Comment by patrickdobson -
I have no idea of the numbers but the “got lucky” portion may be smaller than we think. At some level the rich are indifferent to tax rates. Whether we measure it by annual income, net worth, or “got lucky”, the definition of “rich” has to be set high enough that you don’t deter the middle class from working hard to get to the next level.
Comment by Mike Hart -
QE2 and taxation are two different things.
QE2 is about currency devaluation or the lack of other countries allowing their currencies to increase in value vs the dollar. Surely the timing has to do with the G20 meeting this week (http://bit.ly/d9oqwT).
That being said, I agree with your taxation approach. Part of taxation is to pay for government services and part of taxation, at least in America, has to do with wealth redistribution. What you’ve suggested is an excellent approach to both, which almost guarantees that the government will never do it.
As far as your quibbling with the $250,000 bracket, if your household earns $250,000 or above, you are in the top 1.5% of income earners in United States.(http://bit.ly/e9wI) If you believe that part of taxation should be redistribution, that is not an unreasonable cutoff, though it seems to me it should be lower. Top 10% or $125,000 seems reasonable to me.
Is it unfair to redistribute money that people work their asses off to earn? Yes. One works significantly less hard to earn $125,000 in the US then someone would in the Democratic Republic of Congo. There are only a vanishingly small number of countries where one’s abilities and efforts would be better rewarded than in the US. That is a price worth paying, whatever your income level.
Comment by ameyer32 -
There is a difference now when it comes to savings. The ultra rich, defined as billionaires for my purposes), are still getting the best rate of return, even on their savings.
This is destroying the economy.
We need a reverse interest rate structure to start to even out an economy that has turned into nothing more than multi-level marketing, those at the bottom get less than scraps, those on top get more and more, even if they do nothing.
People with savings of under a hundred thousand dollars get a nice juicy interest rate of 7 percent, those over a billion get the lowest rate on their savings, 1%, with a sliding scale in between.
Next, incentivize credit card debt reduction by offering super low interest rates of around 2.9 percent for any consumer that is actually paying down their overal credit card debt every month.
Re-rack everybody’s home mortgage interest rate to 4% without all the paperwork.
None of these ideas require bailout money, but all of these ideas take the squeeze off of the consumer without forgiving any of their debt.

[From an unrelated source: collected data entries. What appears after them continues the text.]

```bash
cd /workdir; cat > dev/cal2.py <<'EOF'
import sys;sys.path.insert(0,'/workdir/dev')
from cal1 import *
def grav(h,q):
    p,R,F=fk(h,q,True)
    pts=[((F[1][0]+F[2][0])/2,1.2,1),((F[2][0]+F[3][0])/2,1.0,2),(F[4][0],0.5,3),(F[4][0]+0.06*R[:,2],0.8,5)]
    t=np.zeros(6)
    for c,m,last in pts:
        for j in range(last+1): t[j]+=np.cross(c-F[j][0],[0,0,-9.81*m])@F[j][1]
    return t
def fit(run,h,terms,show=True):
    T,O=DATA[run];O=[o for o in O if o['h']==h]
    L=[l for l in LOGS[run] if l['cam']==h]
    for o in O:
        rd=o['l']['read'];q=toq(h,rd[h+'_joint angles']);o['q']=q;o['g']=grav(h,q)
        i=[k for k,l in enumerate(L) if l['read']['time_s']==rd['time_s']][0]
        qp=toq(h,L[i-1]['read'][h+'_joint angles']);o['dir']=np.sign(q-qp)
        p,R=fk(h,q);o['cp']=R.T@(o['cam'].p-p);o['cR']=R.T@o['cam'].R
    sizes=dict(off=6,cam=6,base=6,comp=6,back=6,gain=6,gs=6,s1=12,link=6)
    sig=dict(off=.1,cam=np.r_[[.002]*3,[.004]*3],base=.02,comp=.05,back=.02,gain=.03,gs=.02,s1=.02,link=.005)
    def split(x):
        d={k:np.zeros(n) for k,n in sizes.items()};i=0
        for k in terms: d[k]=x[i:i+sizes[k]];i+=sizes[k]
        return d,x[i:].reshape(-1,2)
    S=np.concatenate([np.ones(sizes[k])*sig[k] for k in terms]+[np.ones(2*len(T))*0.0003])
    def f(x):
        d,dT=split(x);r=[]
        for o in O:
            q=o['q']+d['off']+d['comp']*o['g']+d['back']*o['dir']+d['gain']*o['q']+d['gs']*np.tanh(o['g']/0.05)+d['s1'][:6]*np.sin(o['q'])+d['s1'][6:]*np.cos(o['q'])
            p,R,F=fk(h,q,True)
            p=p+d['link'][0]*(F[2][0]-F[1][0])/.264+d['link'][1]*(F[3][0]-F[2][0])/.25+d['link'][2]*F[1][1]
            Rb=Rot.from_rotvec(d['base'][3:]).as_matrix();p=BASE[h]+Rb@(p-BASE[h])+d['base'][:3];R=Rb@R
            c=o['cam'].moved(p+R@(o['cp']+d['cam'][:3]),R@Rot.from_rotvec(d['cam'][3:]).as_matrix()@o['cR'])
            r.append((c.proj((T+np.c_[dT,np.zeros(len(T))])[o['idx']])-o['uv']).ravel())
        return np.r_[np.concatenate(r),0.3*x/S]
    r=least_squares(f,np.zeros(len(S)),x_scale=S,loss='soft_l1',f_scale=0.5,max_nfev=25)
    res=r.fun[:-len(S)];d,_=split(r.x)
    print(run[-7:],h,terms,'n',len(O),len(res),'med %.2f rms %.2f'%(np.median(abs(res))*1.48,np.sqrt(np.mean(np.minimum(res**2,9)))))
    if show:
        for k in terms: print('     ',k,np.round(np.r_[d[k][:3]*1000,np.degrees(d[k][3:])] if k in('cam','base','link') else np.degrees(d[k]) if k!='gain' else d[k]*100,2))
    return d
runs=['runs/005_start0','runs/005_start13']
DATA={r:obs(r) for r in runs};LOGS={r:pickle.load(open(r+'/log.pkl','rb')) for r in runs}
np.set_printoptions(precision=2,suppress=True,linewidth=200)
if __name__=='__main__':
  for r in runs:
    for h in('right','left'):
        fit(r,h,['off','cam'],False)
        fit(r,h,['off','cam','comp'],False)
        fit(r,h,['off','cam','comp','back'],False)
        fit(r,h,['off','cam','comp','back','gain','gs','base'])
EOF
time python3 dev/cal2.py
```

Comment by Alessandro Machi -
The whole point of QE2 is to demonstrate to the CEOs of the world their war chest will be worth less in the future thanks to increased inflation. The fact that Bernanke hasn’t committed to higher inflation targets is proof to me that QE2 won’t work.
Comment by dereksthered -
Mark – like my 84 year old Dad says – banks only lend money to those that don’t really need it. With all the money on the sidelines waiting to get into the game I agree that President Obama should not treat them like they are sitting on the end of the bench.
People that make $ 250K do not want to be lumped in with the super-rich as if they are part of the problem. They are actually part of the solution.